Contrary to the letter, the callus symbolises a completely different form of memory: one that does not register with the conscious mind. A callus is by definition an area of thickened skin that forms in response to repeated friction or pressure, and as such it is an apt analogy for phylogenetic memory, which results from an experience that repeatedly etches a neurological trace from being periodically recalled, until the trace becomes a permanent pathway that can be inherited by offsprings. Analogies aside, the callus is the material manifestation of the body as a site of memory. Meicy Sitorus’s images of comfort women - young girls and women forced into sexual slavery under Japan’s military rule across Asia - in the project Nana Djawa focus in turn on the elderly women’s faces, gaze, hands, feet, hair, and their still or moving bodies while engaging in everyday activities. These coloured photographs are placed opposite to a new series resulting from Sitorus’s residency in Taiwan. For this project, she photographed sites where comfort stations (euphemism for Japanese military brothels) used to sit. The spots have variously become a nursery, a city park, disused plots of land and more. The two photographic series construct a topography of violence and suffering by documenting both bodies and geographical locations, not only as sites of extreme war-time brutality, but also of ongoing afflictions caused by collective silence and amnesia in the name of the forward-looking project of nation-building. 

 

There is a temporal violence to the material and bodily heterochronicity found in the works mentioned above. As it erupts, it implodes normative, linear time and sabotages the perimeters of memory and history imposed by various regimes and their ideologies. In this transmuted temporality, the undead bodies of repressed spectres are finally brought back to the present, where they complicate and problematise the question of historical trauma from the colonial and post-colonial pasts of Taiwan and Indonesia, which can no longer be reduced to a linear and unidirectional causality.
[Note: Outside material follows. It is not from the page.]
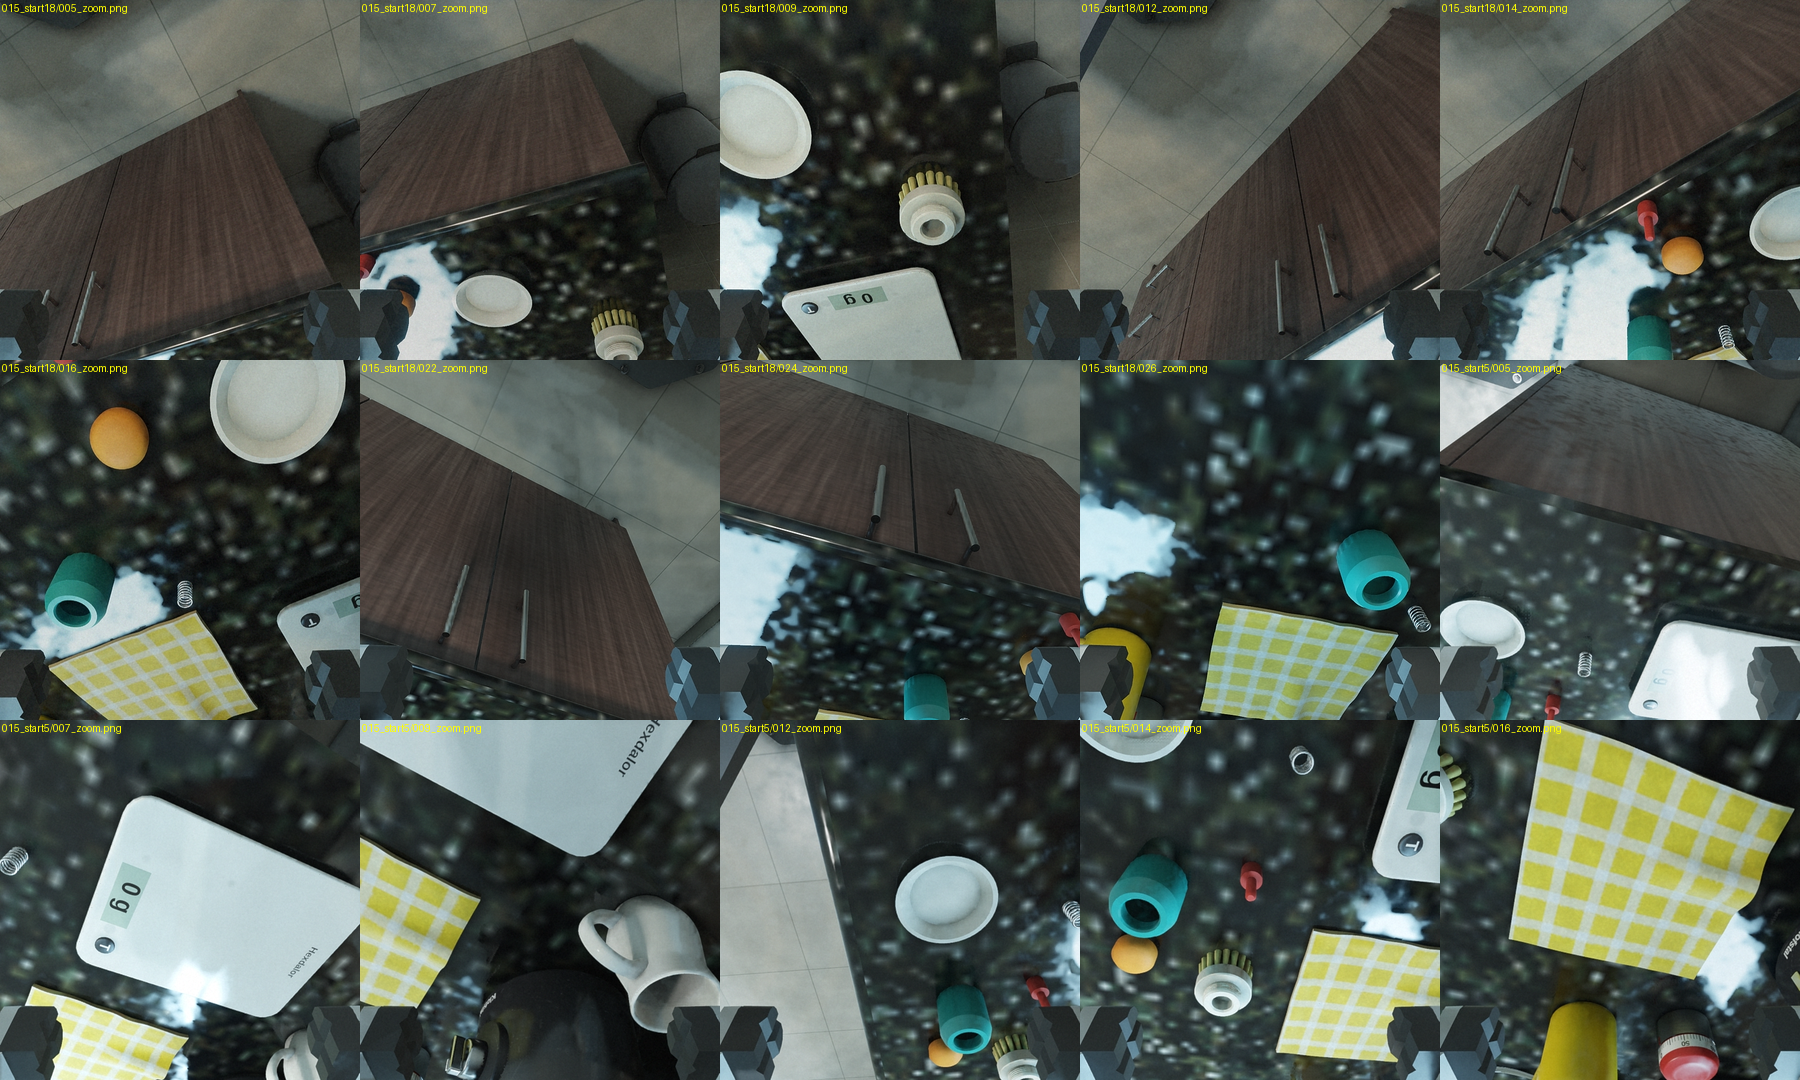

Sitorus’s work most palpably evokes Hélène Cixous, who posits that the physicality of the female body is closely connected to female authorship, to the ability of women to write and utter their truths. However, I also consider the general privileging of the heterochronic in the show a form of écriture féminine, for ‘in woman, personal history blends together with the history of all women, as well as national and world history’, as Cixous remarks in The Laugh of the Medusa while formulating the idea of écriture féminine. In ‘Letter-Callus-Post-War’, the artists alongside curator Chen Hsiang-wen manage to ‘un-think the unifying, regulating history that homogenizes’ by implementing heterochronicity as a tactic for interfering with history writing. The space and temporality that they carve out for heterogeneous remembering and writing will serve as a fertile ground for the mutation of memory and history in times to come.